Scholarly consensus has disproved as well Bingham’s hunch that Machu Picchu was the place where the Inca empire originated and then, after the Spanish invasion, retreated. Instead, it seems that it was a winter resort in the warmer valley where Pachacuti Yupanqui could escape the harsh Cuzco climate. This theory partly derived from a close reading of a 16th-century Spanish document. In the scientific studies that Burger and Salazar organized on the Bingham artifacts, they gathered archaeological evidence to support the idea that Machu Picchu was, as Salazar puts it, “a kind of Camp David” for a culture in which the ruler indulged himself by fasting while gazing at the mountains, rather than, say, by clearing brush and jogging. Pachacuti was the leader who consolidated the Inca realm; along with his military and civic accomplishments, he had a taste for smooth stone courses and gateways that frame views. The famous Inca architecture in Cuzco, Pisac and Ollantaytambo, as well as Machu Picchu, is attributed to his patronage. “Pachacuti is still considered as a mythic figure to be the best ruler of Peru,” Karp-Toledo told me. For many Peruvians, the connection of Machu Picchu to Pachacuti that was corroborated by the Yale research added emotional weight to the campaign to recover the objects.

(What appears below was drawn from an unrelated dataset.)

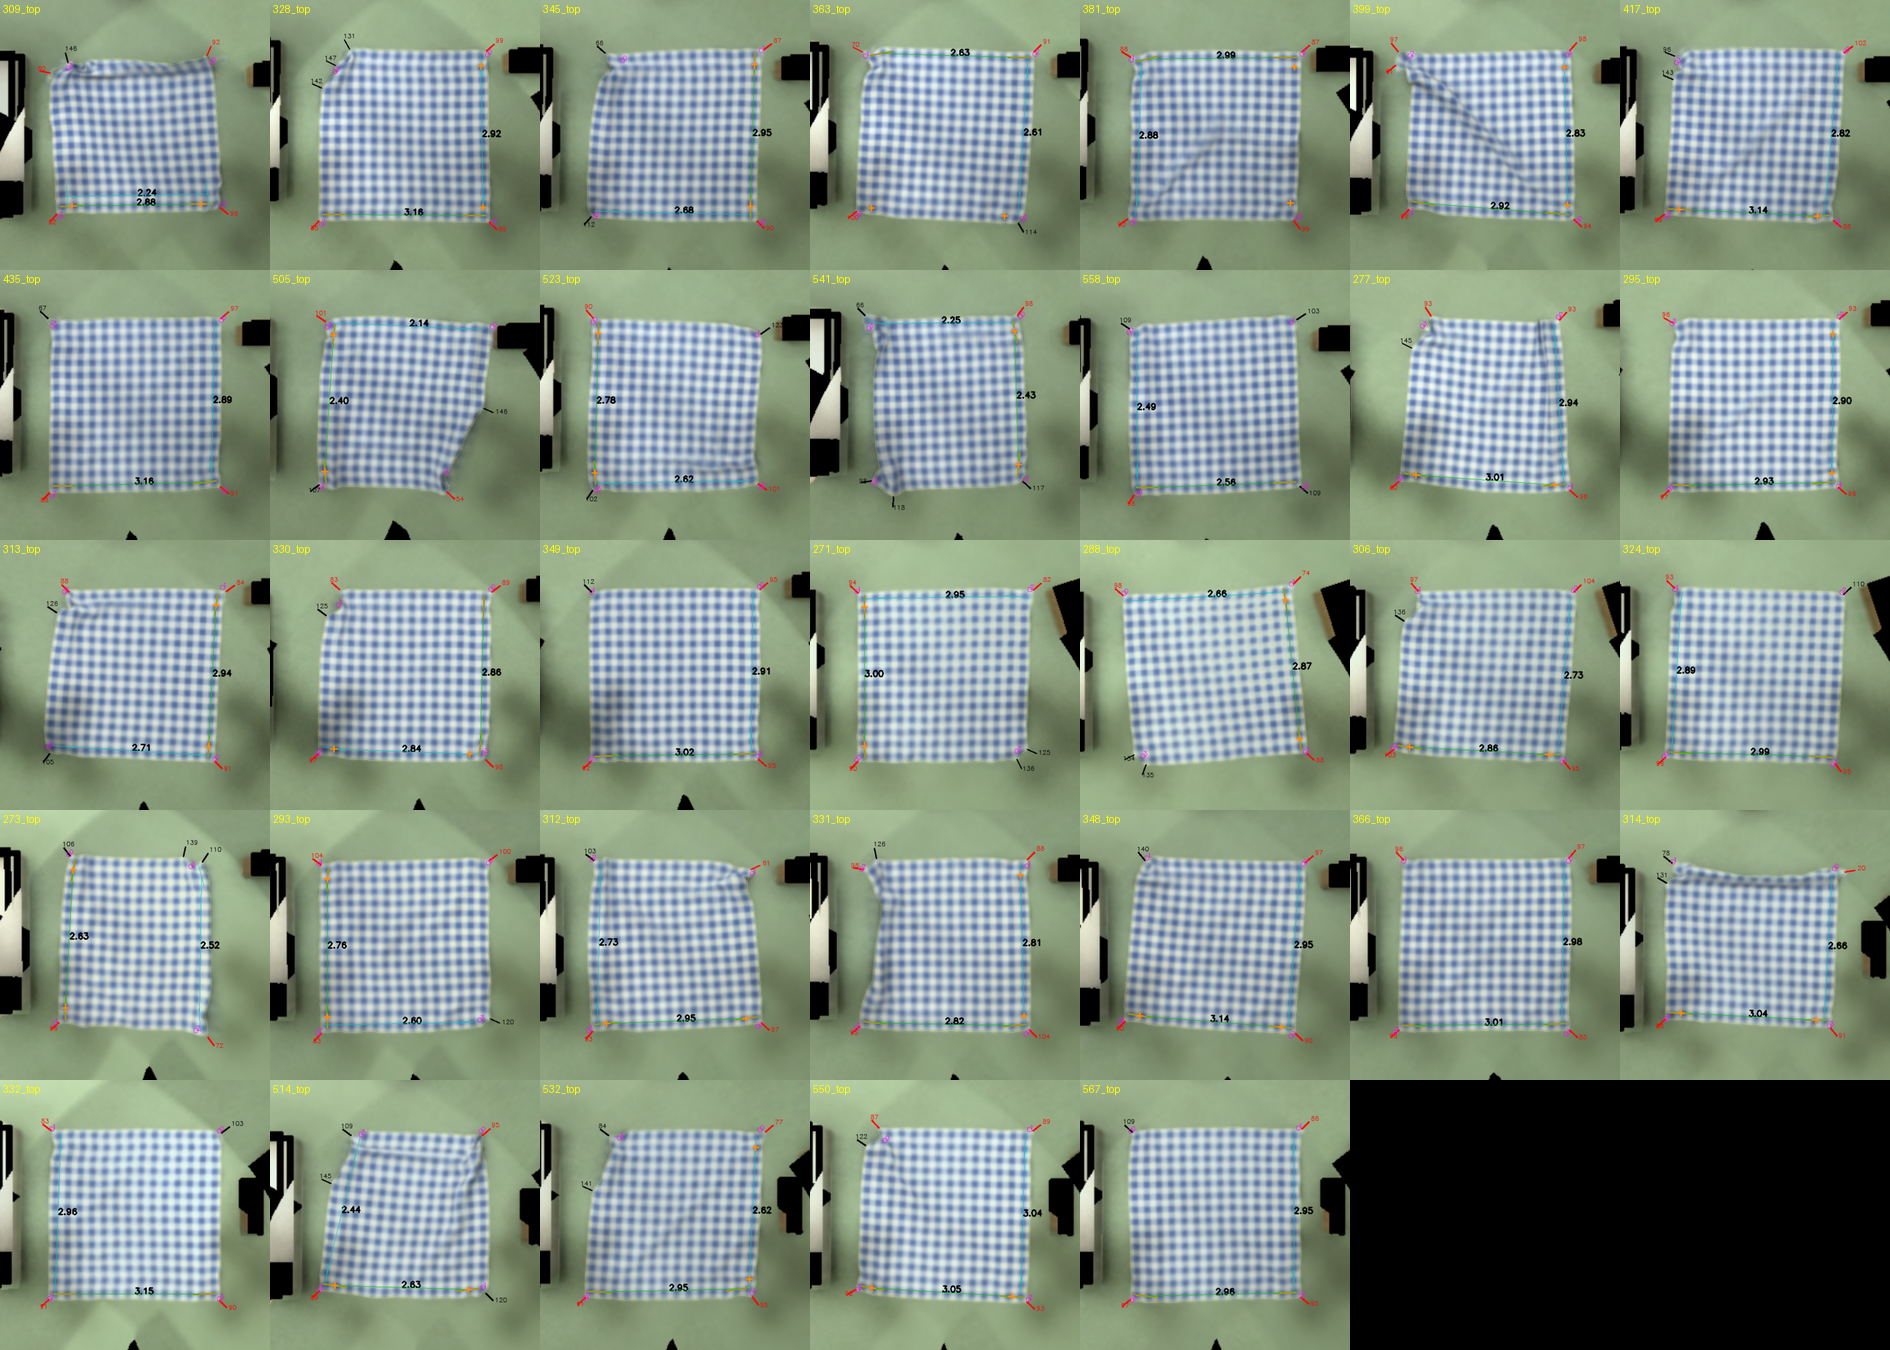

Viewed from New Haven, however, the ongoing conservation work and study of the Bingham collection reinforced the argument that Machu Picchu was part of the cultural patrimony of humanity, not of one nation. Even Peruvian partisans usually praise Yale’s stewardship especially when compared with Peru’s record in safeguarding archaeological treasures, which is spotted with the traces of disappearing objects. Twenty-two gold Inca pieces virtually all of the gold in the collection were stolen from the Museo Inka in Cuzco in 1993. Three pre-Inca textiles vanished from a museum in Ica in 2004. Most spectacularly, hundreds of pieces were found to be missing from the National Museum of Archaeology in 1979, forcing the resignations of Lumbreras, in his first stint there as director, and of the museum’s curator of metal objects, who eventually became his second wife. When I inquired, Lumbreras said that most of the thefts predated his administration. He agreed, however, that “it is terrible and true” that Peru has failed to safeguard its patrimony. Whether the solution is to cede guardianship to other countries is a separate question. “The argument is that the developed countries have more money to put in a security system,” Karp-Toledo told me. “Why don’t they help us put in a better security system?” Or, as Flores Ochoa scathingly said, “This is the argument that all the museums that have taken objects from other countries use that the countries don’t take care of these objects. That is what the big countries have to ease their guilty conscience.”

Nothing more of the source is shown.